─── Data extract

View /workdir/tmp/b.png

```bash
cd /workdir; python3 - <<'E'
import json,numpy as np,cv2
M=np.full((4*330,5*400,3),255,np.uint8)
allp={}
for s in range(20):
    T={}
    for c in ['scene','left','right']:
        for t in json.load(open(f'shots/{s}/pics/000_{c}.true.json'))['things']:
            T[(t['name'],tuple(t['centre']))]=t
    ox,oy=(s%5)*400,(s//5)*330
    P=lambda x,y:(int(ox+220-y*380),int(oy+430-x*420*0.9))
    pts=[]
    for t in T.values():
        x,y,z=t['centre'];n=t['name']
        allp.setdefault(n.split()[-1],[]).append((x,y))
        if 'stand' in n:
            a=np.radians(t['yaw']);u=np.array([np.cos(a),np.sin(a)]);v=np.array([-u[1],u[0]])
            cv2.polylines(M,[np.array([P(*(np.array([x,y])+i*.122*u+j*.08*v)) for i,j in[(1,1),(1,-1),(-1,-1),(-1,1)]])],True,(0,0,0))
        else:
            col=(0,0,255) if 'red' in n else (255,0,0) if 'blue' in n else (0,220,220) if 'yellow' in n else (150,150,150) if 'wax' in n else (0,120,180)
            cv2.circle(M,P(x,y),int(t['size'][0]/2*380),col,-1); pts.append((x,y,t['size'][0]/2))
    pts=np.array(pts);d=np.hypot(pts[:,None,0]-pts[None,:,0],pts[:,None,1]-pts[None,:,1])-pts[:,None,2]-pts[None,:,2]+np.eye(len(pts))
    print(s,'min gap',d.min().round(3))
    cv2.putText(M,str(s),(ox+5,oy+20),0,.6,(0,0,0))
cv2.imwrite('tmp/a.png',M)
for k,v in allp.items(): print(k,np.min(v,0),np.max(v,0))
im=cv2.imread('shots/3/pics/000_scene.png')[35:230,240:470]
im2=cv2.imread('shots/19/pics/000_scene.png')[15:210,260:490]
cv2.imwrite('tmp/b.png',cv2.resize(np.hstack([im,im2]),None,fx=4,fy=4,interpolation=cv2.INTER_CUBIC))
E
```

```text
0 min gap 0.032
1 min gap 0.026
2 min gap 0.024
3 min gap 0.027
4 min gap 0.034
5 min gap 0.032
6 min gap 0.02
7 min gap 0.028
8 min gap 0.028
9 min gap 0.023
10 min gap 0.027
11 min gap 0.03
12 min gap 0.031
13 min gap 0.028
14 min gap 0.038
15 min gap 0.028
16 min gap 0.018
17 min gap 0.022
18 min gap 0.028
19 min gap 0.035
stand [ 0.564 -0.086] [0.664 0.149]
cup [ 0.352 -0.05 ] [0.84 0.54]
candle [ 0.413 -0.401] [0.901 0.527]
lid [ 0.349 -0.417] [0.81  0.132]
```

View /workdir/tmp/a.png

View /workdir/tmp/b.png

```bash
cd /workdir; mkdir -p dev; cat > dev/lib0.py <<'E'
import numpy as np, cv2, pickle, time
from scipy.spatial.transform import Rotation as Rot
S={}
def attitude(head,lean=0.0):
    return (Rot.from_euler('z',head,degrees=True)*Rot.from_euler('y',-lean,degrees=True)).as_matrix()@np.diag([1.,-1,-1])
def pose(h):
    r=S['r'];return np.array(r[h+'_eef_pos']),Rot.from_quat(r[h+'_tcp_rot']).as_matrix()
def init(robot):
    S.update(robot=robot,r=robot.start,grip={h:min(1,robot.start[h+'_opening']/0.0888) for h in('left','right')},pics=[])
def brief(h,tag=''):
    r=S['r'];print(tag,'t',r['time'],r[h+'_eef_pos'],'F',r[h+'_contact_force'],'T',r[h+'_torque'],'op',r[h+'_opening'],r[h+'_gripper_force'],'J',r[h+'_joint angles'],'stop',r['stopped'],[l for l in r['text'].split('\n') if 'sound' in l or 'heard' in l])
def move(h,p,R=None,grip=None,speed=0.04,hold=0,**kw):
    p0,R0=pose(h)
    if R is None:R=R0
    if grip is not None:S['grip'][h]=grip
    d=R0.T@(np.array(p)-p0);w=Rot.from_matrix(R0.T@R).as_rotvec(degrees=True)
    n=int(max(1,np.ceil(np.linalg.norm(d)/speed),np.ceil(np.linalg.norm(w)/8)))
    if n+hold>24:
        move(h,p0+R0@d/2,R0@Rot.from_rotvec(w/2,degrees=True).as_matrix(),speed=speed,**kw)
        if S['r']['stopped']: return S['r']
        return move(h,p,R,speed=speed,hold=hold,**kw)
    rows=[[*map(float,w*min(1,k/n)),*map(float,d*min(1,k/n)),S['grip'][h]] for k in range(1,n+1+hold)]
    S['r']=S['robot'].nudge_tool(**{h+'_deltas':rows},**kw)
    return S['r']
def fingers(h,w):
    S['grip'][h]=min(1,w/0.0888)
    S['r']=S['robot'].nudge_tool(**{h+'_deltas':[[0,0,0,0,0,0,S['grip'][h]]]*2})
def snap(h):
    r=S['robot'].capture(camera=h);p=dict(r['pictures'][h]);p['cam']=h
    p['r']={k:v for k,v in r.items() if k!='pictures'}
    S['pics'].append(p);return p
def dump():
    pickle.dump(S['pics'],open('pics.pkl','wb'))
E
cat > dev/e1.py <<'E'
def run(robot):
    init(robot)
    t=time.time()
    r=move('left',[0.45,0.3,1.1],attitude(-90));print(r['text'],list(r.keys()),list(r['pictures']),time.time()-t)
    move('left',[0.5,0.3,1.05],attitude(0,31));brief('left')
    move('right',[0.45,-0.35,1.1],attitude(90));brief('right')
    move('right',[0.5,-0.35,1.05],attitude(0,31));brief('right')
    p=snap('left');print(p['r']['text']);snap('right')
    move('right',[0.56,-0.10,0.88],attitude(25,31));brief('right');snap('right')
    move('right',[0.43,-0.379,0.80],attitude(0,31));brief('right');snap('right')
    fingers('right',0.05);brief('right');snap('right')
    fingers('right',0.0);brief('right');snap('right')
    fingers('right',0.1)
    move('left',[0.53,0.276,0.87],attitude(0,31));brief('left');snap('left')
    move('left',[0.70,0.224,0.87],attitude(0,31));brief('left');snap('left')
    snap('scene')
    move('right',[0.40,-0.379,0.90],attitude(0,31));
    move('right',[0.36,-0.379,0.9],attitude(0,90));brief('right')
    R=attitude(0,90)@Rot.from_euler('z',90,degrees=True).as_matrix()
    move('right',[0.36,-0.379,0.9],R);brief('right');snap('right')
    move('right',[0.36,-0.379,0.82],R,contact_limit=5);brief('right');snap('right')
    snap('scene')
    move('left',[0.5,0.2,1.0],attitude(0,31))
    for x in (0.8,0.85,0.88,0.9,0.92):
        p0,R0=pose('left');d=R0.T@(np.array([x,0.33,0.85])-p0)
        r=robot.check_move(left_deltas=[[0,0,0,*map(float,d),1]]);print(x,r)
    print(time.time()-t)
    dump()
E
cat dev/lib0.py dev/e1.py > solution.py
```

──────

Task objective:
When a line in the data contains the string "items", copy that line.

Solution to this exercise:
for k,v in allp.items(): print(k,np.min(v,0),np.max(v,0))
    p['r']={k:v for k,v in r.items() if k!='pictures'}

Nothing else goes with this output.